Для самой Маргерит воплощением этого терпеливого созерцания был белый камень – вечный знак буддийского покоя, памятный ей со времен сайгонского детства: камешек, просвечивающий сквозь глубину бурлящей воды, сквозь набегающие волны моря (даже образы женщин-самоубийц, утопленниц из двух фильмов Дюрас – “Песня Индии” и “Бухта Саванна” – предстают на экране прежде всего как белое пятно внутри вод, сияние белой кожи, свечение памяти, которое так и не может до конца раствориться для прочих героев). И последний персонаж самой жизни, названный ею по имени камешка, Янн Андреа Штайнер, тот, с кем она прошла остаток жизни, тяжкое алкогольное забытье, унизительные болезни, – этот возлюбленный, моложе ее на пару поколений и к тому же гомосексуалист, этот человек, из которого она сделала писателя и сценариста, – он и подарил ей, в конечном счете, то самое пристальное внимание, которое и составляет основу любви и творчества. Янн Андреа не дал отключить машину жизнеобеспечения, когда Дюрас лежала в коме несколько месяцев кряду, – и она пришла в себя; Янн Андреа напечатал две ее последние книжки – “Писать” и “Это всё”, – когда она уже не была способна ни писать, ни связно думать, – и эти книги так похожи на нее, так точно попадают в слог и стиль Дюрас, что, пожалуй, с полным правом носят ее имя. Кажется, так же терпеливо и цепко вглядывается в нас Бог – стоит ему отвести глаза – смертью умрем… Вечно длящееся мгновение созерцания, мгновение настойчивой, вязкой сосредоточенности на другом – это и есть тот секрет, что бродит внутри тела, реальный, физический секрет, то есть жидкость и смазка; если истинно встанем телесно в воскресении, если есть эликсир бессмертия – он в этом вазелине, им и смазана форма, в которой сохранимся.

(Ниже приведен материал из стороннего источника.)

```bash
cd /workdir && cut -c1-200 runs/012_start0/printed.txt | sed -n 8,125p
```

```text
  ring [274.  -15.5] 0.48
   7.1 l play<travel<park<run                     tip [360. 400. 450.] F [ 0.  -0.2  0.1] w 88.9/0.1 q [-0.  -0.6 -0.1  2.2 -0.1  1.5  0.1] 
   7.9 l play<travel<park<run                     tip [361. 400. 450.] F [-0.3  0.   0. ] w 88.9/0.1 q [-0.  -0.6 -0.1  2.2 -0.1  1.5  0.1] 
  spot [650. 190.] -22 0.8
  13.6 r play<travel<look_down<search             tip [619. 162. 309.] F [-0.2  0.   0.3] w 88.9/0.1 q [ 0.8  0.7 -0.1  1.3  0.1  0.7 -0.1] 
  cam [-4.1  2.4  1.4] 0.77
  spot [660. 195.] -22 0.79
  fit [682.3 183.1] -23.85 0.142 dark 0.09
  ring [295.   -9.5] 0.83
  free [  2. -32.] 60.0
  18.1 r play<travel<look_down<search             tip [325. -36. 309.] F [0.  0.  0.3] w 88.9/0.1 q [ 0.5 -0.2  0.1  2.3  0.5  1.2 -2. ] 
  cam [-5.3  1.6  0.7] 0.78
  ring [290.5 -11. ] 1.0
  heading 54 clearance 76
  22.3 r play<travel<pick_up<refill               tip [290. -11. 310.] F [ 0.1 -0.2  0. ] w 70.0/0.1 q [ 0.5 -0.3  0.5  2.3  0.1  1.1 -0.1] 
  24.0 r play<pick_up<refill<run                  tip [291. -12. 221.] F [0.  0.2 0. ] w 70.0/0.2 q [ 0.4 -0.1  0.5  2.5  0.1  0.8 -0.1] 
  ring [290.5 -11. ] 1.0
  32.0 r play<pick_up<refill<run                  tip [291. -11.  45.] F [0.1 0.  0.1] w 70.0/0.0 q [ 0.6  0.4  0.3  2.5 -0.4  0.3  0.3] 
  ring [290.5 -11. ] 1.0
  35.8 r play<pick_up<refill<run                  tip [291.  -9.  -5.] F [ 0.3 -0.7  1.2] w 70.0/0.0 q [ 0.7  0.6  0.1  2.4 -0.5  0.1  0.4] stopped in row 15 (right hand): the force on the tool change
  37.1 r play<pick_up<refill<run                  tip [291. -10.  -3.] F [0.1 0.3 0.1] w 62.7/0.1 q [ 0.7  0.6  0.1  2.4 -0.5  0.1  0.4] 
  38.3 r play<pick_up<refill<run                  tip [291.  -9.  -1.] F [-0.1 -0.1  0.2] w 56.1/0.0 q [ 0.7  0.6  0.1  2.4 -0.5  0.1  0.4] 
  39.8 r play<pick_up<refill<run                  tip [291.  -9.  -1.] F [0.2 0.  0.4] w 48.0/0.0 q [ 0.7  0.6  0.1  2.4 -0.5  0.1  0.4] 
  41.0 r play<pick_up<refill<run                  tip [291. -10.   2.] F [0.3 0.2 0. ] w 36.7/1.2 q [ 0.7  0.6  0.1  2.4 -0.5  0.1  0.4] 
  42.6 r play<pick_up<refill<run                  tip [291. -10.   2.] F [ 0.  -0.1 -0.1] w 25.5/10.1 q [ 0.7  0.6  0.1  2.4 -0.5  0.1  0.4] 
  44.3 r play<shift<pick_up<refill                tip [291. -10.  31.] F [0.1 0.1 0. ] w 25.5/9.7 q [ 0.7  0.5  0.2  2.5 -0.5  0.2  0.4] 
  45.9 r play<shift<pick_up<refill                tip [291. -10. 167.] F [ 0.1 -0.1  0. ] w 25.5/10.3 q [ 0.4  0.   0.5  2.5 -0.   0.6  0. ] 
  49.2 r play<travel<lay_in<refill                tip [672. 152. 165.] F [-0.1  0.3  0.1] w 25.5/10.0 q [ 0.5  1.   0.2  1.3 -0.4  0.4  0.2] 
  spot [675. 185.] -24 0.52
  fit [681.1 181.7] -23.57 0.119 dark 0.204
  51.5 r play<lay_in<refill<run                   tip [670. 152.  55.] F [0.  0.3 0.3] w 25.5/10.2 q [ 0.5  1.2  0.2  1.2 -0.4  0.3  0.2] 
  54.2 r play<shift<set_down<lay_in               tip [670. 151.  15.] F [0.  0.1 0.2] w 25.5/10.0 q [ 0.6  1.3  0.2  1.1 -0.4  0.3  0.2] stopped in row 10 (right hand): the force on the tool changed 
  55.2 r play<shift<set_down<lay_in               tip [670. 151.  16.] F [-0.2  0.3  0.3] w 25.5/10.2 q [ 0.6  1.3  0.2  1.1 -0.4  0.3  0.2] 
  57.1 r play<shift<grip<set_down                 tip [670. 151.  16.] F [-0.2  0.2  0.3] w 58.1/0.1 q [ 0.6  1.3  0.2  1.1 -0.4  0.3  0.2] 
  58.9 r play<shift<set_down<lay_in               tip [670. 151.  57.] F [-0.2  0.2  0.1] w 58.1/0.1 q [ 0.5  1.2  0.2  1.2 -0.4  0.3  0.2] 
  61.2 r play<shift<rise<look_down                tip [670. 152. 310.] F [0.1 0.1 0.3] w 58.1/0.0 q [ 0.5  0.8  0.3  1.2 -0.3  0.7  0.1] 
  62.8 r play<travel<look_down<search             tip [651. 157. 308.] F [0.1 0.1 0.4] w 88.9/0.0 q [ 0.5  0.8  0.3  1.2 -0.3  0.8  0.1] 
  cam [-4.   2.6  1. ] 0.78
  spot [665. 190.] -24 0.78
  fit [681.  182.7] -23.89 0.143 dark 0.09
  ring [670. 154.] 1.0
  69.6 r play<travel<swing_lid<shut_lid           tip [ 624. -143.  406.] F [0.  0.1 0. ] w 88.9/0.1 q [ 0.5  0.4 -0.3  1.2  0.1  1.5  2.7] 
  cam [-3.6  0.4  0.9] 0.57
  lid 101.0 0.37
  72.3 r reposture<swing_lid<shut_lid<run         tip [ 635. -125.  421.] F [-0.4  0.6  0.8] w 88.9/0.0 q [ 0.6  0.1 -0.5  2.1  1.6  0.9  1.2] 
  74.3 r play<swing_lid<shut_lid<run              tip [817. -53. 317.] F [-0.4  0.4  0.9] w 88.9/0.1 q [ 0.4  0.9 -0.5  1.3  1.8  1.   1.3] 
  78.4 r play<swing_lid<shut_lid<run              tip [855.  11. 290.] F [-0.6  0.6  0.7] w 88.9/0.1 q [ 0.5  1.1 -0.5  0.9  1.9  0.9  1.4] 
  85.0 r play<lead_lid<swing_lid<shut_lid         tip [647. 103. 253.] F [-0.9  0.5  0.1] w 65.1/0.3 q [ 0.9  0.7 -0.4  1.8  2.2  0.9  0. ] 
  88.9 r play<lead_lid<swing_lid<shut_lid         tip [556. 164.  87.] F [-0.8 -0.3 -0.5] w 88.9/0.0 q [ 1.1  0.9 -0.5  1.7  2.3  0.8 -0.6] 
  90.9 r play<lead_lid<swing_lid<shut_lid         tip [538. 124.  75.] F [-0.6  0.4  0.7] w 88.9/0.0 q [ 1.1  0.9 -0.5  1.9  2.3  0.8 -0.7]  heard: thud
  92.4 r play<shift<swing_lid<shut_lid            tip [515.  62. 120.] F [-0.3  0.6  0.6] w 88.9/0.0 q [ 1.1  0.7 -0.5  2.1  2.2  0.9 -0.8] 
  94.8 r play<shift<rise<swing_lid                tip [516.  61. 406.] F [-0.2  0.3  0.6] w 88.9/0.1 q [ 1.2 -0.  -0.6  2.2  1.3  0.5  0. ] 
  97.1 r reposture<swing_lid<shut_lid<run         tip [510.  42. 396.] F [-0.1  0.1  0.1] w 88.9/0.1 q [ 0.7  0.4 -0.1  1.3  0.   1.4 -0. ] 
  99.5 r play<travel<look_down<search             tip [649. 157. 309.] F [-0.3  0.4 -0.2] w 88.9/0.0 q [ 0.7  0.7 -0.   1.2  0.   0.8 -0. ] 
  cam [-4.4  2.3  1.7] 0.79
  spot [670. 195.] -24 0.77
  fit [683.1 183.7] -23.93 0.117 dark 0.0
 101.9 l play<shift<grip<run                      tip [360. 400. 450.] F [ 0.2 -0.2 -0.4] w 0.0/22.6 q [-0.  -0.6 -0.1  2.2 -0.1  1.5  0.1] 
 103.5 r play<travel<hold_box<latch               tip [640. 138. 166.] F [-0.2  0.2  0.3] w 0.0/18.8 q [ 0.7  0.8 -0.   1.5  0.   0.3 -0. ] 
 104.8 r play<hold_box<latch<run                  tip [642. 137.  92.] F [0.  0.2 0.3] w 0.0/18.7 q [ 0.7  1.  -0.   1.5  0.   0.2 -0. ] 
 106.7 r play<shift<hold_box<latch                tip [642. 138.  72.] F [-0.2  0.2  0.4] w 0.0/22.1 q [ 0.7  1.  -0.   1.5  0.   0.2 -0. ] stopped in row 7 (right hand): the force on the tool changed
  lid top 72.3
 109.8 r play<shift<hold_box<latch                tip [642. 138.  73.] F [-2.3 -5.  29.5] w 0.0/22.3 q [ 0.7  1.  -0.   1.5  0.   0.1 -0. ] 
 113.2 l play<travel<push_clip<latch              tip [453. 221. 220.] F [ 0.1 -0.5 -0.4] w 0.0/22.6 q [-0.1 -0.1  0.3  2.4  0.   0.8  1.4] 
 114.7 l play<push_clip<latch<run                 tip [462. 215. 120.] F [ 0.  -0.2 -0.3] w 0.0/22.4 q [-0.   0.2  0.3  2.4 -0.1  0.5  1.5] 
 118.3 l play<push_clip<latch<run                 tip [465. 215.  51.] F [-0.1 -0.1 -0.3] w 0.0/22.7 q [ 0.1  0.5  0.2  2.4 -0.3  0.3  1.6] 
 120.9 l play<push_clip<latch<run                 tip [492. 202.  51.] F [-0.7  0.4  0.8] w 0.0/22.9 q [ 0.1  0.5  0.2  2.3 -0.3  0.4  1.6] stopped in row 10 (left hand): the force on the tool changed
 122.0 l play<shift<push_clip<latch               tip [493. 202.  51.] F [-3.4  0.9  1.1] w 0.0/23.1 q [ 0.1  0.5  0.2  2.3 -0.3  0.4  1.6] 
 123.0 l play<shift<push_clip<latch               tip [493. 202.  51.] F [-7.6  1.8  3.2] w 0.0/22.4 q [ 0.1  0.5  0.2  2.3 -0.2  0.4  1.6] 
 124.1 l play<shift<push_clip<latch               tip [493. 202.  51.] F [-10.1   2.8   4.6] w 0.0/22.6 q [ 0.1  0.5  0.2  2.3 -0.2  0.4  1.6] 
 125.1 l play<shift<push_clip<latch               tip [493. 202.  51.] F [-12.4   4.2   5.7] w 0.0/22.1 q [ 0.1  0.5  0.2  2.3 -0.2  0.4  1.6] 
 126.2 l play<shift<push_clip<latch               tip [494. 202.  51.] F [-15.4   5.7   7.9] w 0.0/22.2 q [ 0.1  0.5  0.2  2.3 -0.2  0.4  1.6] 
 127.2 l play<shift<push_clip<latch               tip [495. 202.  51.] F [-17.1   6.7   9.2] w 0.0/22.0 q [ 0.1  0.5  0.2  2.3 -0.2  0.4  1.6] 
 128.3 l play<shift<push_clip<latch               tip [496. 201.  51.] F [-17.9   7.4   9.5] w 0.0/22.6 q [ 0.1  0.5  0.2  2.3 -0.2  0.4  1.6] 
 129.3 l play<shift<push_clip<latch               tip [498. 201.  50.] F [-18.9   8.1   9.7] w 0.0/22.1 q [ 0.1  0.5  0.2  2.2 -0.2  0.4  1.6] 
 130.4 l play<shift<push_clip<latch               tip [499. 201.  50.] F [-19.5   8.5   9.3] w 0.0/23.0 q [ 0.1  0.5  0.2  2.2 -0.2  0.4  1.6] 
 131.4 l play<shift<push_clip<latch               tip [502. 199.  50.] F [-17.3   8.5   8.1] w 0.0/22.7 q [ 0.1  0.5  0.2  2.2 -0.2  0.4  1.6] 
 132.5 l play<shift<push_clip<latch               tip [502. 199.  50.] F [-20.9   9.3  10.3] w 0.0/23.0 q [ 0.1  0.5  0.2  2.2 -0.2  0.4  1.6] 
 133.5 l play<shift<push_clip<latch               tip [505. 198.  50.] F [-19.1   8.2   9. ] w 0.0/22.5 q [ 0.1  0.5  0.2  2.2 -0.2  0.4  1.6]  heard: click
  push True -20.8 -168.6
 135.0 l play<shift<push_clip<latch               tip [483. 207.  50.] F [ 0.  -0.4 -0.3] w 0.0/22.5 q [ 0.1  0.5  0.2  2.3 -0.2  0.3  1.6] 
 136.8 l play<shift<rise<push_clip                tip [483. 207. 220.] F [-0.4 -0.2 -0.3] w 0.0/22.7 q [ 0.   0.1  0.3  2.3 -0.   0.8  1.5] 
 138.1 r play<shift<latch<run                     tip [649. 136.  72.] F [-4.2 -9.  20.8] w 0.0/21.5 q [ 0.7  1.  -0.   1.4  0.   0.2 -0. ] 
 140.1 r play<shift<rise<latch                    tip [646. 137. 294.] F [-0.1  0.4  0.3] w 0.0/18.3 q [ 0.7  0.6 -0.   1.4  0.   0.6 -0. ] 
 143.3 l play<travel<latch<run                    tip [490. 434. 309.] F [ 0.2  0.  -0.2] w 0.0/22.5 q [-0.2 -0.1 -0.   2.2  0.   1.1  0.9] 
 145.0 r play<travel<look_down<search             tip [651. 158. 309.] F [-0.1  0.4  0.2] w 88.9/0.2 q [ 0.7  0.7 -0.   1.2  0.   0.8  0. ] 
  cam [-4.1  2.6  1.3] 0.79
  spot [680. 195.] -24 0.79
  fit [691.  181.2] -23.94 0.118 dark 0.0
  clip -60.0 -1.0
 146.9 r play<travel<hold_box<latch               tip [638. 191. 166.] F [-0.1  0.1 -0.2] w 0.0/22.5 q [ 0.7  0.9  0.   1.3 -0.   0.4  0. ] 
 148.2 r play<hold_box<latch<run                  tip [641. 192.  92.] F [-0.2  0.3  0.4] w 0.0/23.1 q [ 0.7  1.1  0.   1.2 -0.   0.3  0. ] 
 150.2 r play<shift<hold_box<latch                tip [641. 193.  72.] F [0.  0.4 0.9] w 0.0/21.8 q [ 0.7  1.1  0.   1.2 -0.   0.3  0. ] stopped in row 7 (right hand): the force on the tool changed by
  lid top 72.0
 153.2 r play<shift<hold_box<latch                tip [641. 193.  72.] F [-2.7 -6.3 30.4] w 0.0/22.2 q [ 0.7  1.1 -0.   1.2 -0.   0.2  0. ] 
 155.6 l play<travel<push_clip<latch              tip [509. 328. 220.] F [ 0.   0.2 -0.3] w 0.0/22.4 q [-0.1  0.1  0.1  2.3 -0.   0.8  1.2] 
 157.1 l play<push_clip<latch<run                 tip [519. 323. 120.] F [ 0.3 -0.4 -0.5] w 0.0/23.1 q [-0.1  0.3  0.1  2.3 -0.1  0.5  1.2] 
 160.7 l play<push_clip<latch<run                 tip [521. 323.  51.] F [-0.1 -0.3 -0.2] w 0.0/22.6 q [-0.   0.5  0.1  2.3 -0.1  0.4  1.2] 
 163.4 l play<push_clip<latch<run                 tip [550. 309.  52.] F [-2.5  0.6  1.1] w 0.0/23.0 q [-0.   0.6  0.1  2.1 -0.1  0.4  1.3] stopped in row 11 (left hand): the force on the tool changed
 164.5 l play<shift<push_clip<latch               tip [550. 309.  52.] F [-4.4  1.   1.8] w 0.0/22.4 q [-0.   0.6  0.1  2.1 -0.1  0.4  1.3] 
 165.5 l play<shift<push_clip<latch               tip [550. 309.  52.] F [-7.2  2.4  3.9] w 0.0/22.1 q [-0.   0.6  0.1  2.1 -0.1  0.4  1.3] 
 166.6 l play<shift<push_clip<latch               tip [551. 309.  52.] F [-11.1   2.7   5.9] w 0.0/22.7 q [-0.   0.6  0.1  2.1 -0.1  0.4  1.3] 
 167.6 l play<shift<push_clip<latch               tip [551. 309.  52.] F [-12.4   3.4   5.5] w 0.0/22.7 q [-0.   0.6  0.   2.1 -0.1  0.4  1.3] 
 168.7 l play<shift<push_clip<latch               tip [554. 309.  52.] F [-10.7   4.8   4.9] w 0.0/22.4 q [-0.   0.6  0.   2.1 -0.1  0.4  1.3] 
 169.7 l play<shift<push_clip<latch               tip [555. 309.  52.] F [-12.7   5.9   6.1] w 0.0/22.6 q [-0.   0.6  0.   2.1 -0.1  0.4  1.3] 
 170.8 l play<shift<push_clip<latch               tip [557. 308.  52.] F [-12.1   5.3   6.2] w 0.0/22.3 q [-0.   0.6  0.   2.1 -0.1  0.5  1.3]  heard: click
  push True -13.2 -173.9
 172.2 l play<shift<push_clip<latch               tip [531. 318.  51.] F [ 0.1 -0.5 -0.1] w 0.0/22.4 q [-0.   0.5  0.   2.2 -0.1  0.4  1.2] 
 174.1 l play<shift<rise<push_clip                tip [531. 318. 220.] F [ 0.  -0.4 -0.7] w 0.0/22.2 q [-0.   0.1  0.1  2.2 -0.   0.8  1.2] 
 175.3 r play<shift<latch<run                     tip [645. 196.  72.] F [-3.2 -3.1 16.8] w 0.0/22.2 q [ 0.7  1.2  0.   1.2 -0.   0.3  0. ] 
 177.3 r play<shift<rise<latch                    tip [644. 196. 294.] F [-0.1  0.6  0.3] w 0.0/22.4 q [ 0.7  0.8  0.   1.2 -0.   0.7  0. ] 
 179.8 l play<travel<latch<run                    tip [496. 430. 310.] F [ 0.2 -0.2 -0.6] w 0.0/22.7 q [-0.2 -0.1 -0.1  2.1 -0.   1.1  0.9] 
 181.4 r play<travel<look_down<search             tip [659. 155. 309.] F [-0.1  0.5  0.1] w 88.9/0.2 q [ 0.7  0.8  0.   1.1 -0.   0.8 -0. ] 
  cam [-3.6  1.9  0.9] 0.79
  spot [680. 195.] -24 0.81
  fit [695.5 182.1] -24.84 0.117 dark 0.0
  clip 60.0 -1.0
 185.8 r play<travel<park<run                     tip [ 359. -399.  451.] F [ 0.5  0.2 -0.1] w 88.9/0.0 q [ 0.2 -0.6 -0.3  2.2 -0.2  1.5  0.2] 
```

После смерти Маргерит на могиле на кладбище Монпарнас долго стояла ее двойная фотография, на которой она пристально вглядывается в свои собственные глаза, в свое лицо; ну что ж, и кто-то другой наверняка смотрит… Сейчас там только камешки и морская галька на плите – их оставляют посетители, так же как Сержу Гэнсбуру до сих пор приносят проездные билетики на метро.
Маргерит Дюрас “Вторая музыка”, сост.: С.Исаев, предисловие: Н.Исаева, С.Исаев, переводы: Н.Исаева, С.Исаев, Е.Гольцова. Изд. “ГИТИС”, М., 2003. В книгу вошли пьесы: “Вторая музыка”, “Воды и леса”, “Сквер”, “Сюзанна Андлер”, “Целые дни напролет под деревьями”, “Да, может быть”, “Шага”.